Variation of monthly maximum daily rainfall for Yamunanagar (July)

Fig. 3
figure 3

Variation of monthly maximum daily rainfall for Kurukshetra (August)

Fig. 4
figure 4

Variation of monthly maximum daily rainfall for Panchkula (September)

Trend of Yamunanagar for the months of July and October is decreasing with the values of slope −0.64 and −0.45, respectively, and for the months of August and September is increasing with the slope of 0.15 and 1.67, respectively. Trend of Kurukshetra for the months of July and October is decreasing with the values of slope −1.10 and −1.74, respectively, and for the months of August and September is increasing with the values of 1.82 and 0.38, respectively. Trend of Panchkula for the month of October is decreasing with the value of slope −0.49 and for the months of July, August and September is increasing with the values of 0.61, 1.55 and 1.21, respectively.

From Table 1, probabilities of wet spells of 10 days or more in Yamunanagar in the month of July, August and September are 88%, 100% and 83%, respectively. From Table 2, probabilities of wet spells in Kurukshetra in the month of July, August and September are 77%, 61% and 50%, respectively.
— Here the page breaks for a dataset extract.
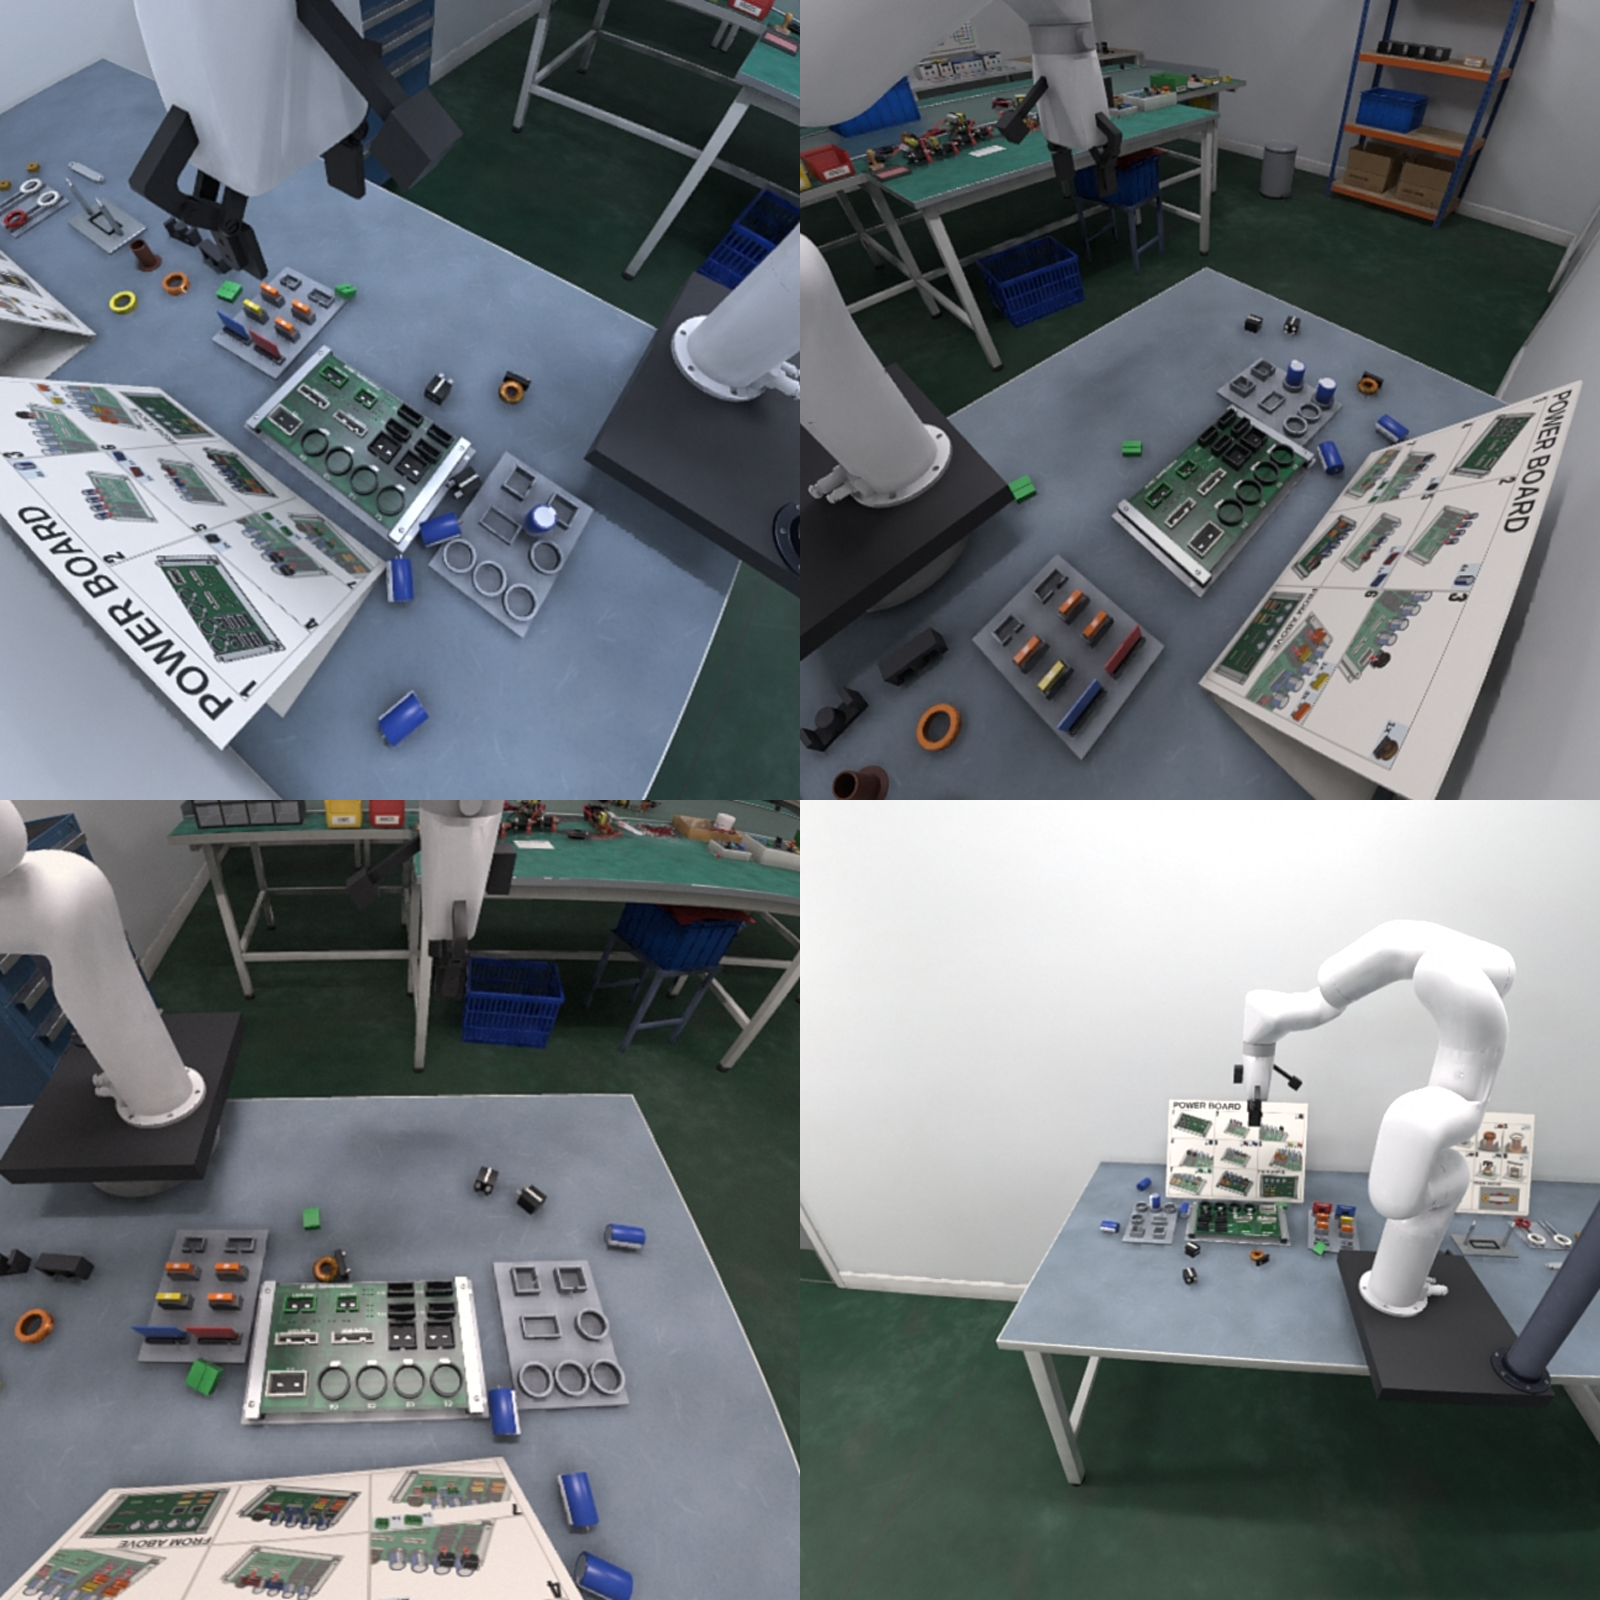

From Table 3, probabilities of dry spells in Panchkula in the month of July, August and September are 44%, 50% and 29%, respectively. From these analyses, it is seen that out of three districts Kurukshetra and Panchkula districts require irrigation and are more critical from irrigation point of view so that the crops could be sustained.

Table 1 Wet spell numbers and duration in days for Yamunanagar
Table 2 Wet spell numbers and duration in days for Kurukshetra
Table 3 Wet spell numbers and duration in days for Panchkula

From Table 4, probabilities of dry spells of 7 days or more in Yamunanagar in the month of July, August and September are 17%, 39% and 77%, respectively. From Table 5, probabilities of dry spells in Kurukshetra in the month of July, August and September are 77%, 83% and 100%, respectively. From Table 6, probabilities of dry spells in Panchkula in the month of July, August and September are 88%, 94% and 94%, respectively. From these analyses, it is seen that out of three districts Kurukshetra and Panchkula districts irrigation requirements are more critical for crops sustenance.

Table 4 Dry spell numbers and duration in days for Yamunanagar
Table 5 Dry spell numbers and duration in days for Kurukshetra
Table 6 Dry spell numbers and duration in days for Panchkula

4 Conclusions

The present study analysed the rainfall data for 18 years from 1997 to 2014 of selected cities of Haryana (Yamunanagar, Kurukshetra and Panchkula) for the determination of trend in maximum monthly daily rainfall during Kharif season using Mann–Kendall test along with Sen’s slope estimator for the magnitude of trend. It can be concluded that rainfall of July in Yamunanagar and Kurukshetra is decreasing with slope >−0.6. This will have implication on Kharif crop sowing. Yamunanagar is having the maximum number of wet spells. Kurukshetra and Yamunanagar are having long periods of dry spells.